Posti in via di esaurimento per un appuntamento da non perdere. Ughi lo scorso maggio è stato ospite della rassegna Classicariano. In quella circostanza fu accompagnato al pianoforte da Bruno Canino. Stasera al suo fianco ci sarà il pianista Leonardo Bartelloni. Considerato tra i più grandi violinisti del mondo, Ughi ha conquistato i principali Festival del pianeta con le più rinomate orchestre sinfoniche. Una vera leggenda vivente che non limita i suoi interessi alla sola musica, ma è in prima linea nella vita sociale del Paese e il suo impegno è volto soprattutto alla salvaguardia del patrimonio artistico nazionale mirando alla diffusione e alla valorizzazione della musica classica tra i giovani. È diventato suo malgrado il fustigatore delle nuove tendenze musicali con le sue recenti esternazioni: «Oltre ai Måneskin ascoltate anche Vivaldi».

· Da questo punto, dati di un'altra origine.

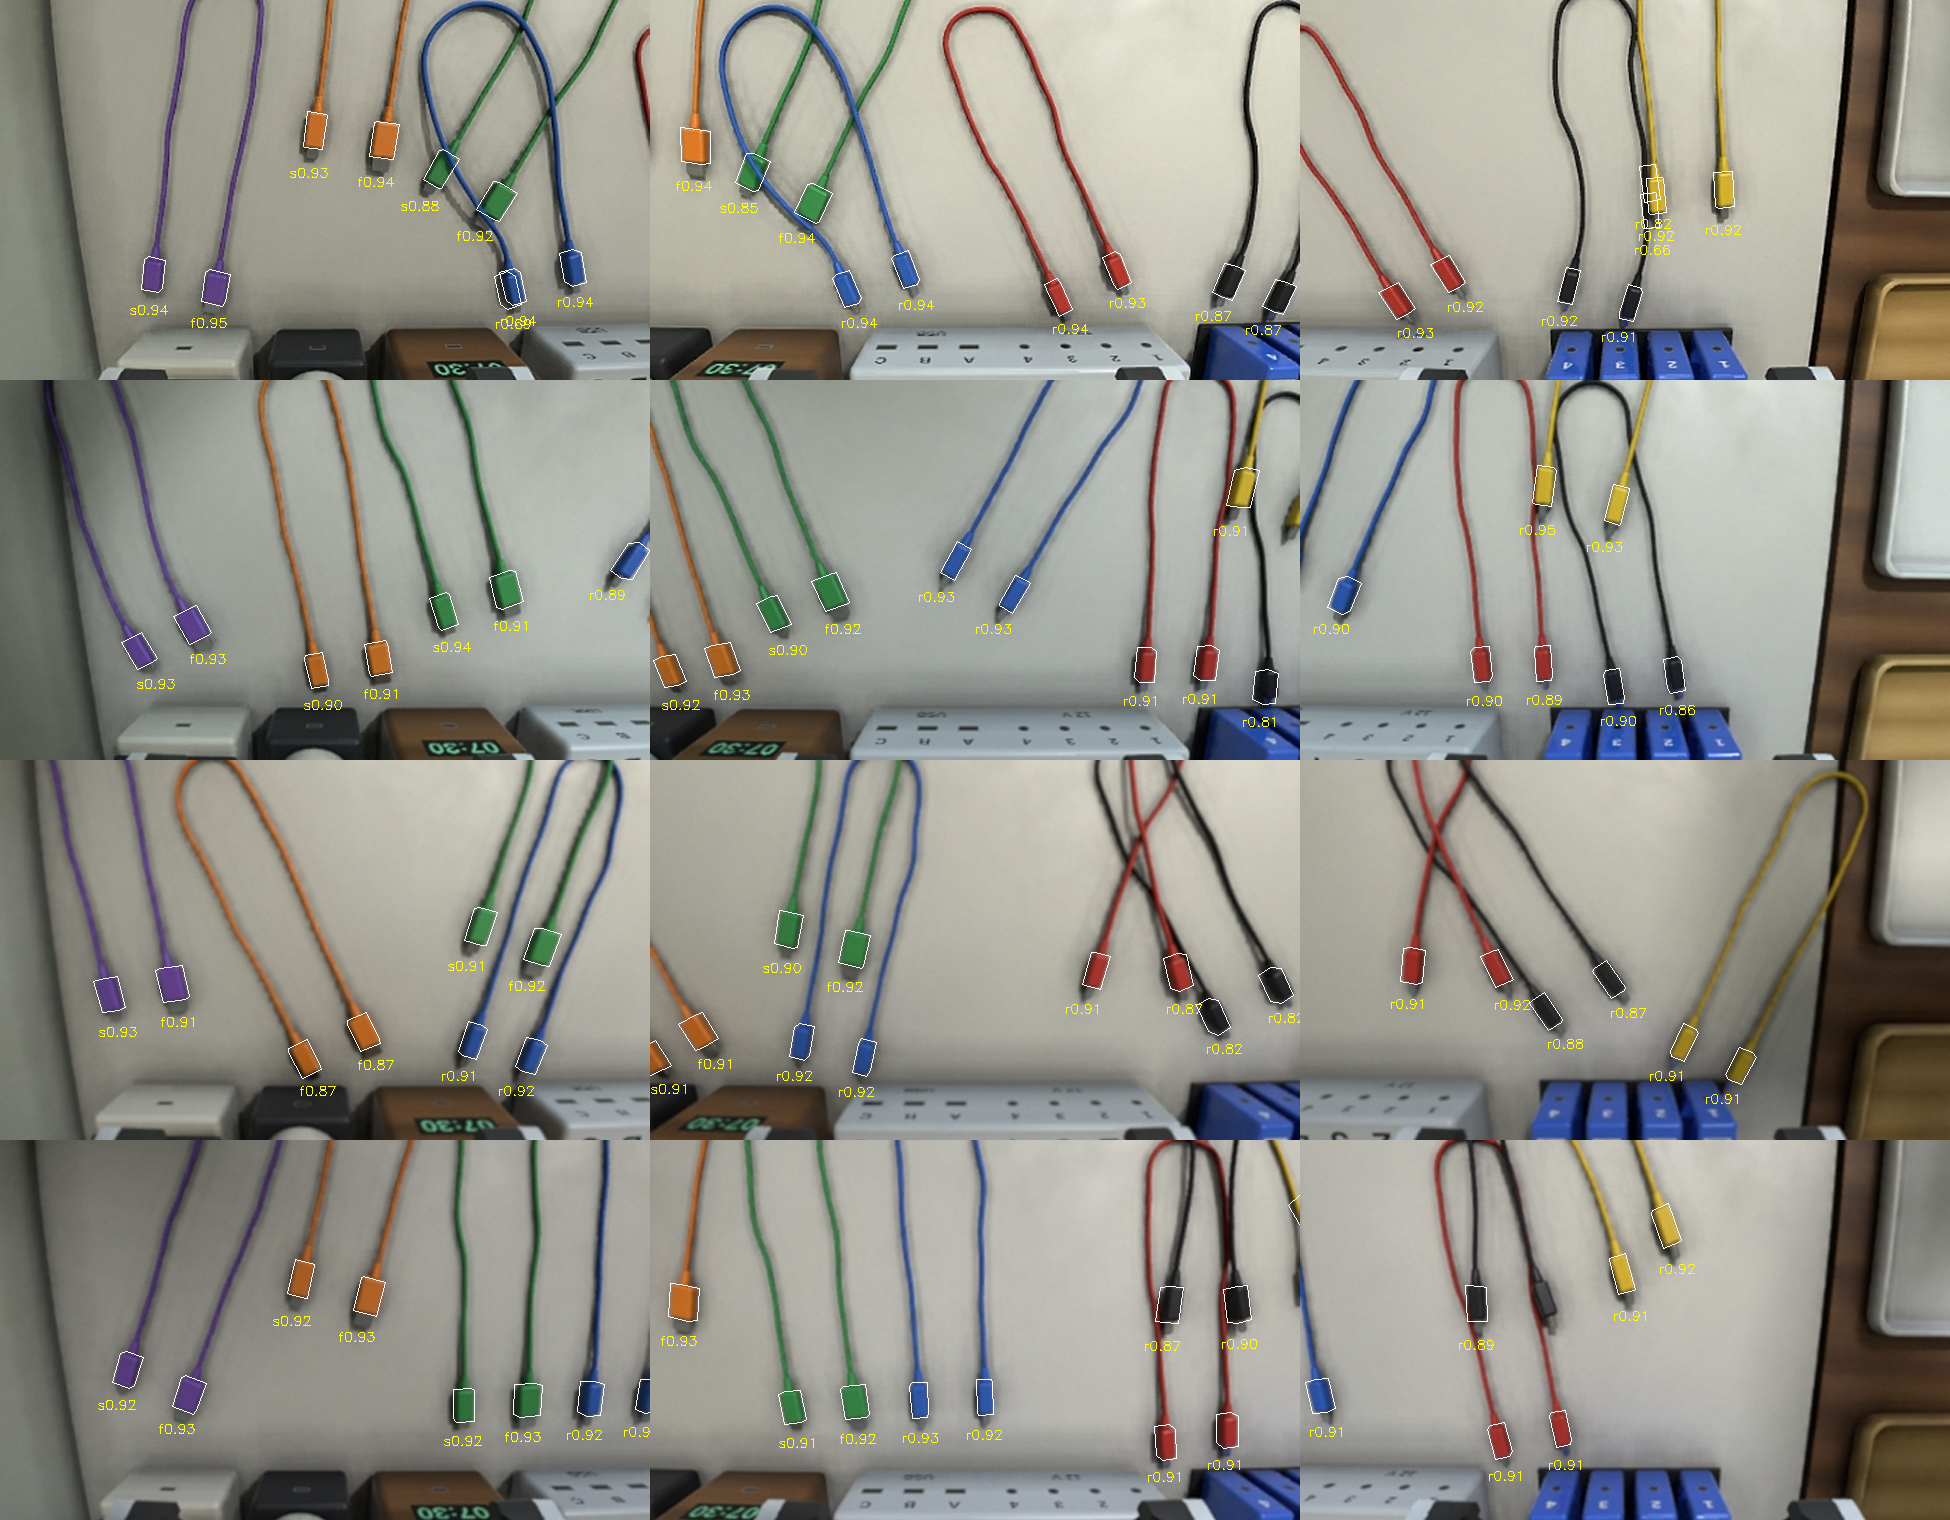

Sul palco il maestro porterà un violino Guarneri del Gesù del 1744, che possiede un suono caldo dal timbro scuro ed è forse uno dei più bei "Guarneri" esistenti, e uno Stradivari del 1701 denominato "Kreutzer" perché appartenuto all'omonimo violinista a cui Beethoven aveva dedicato la famosa Sonata. In scaletta non potrà mancare il "Trillo del diavolo" di Tartini, uno dei pezzi forti di Ughi. Del resto s'intitola proprio "Quel Diavolo di un Trillo - note della mia vita" il libro che racconta il suo percorso di vita interamente dedicata alla musica. «Quando sono stato chiamato alla direzione artistica del Teatro Comunale di Lacedonia spiega Maurizio Giannetta ho accettato di buon grado poiché conoscevo molto bene i miei interlocutori, persone che si prodigano da decenni a promuovere cultura e solidarietà, e conoscevo altrettanto bene anche il contesto in cui andavo a creare un cartellone di eventi, un luogo di passione e sensibilità artistiche in cui erano purtroppo nati sentimenti di sfiducia, tormento e malinconia nei confronti dell'istituzione teatrale, una presa di distanza sicuramente arrecata dai tre anni di chiusura forzata per la pandemia, e da una discutibile gestione delle ultime stagioni, spesso ripetitive e poco attente alle esigenze popolari.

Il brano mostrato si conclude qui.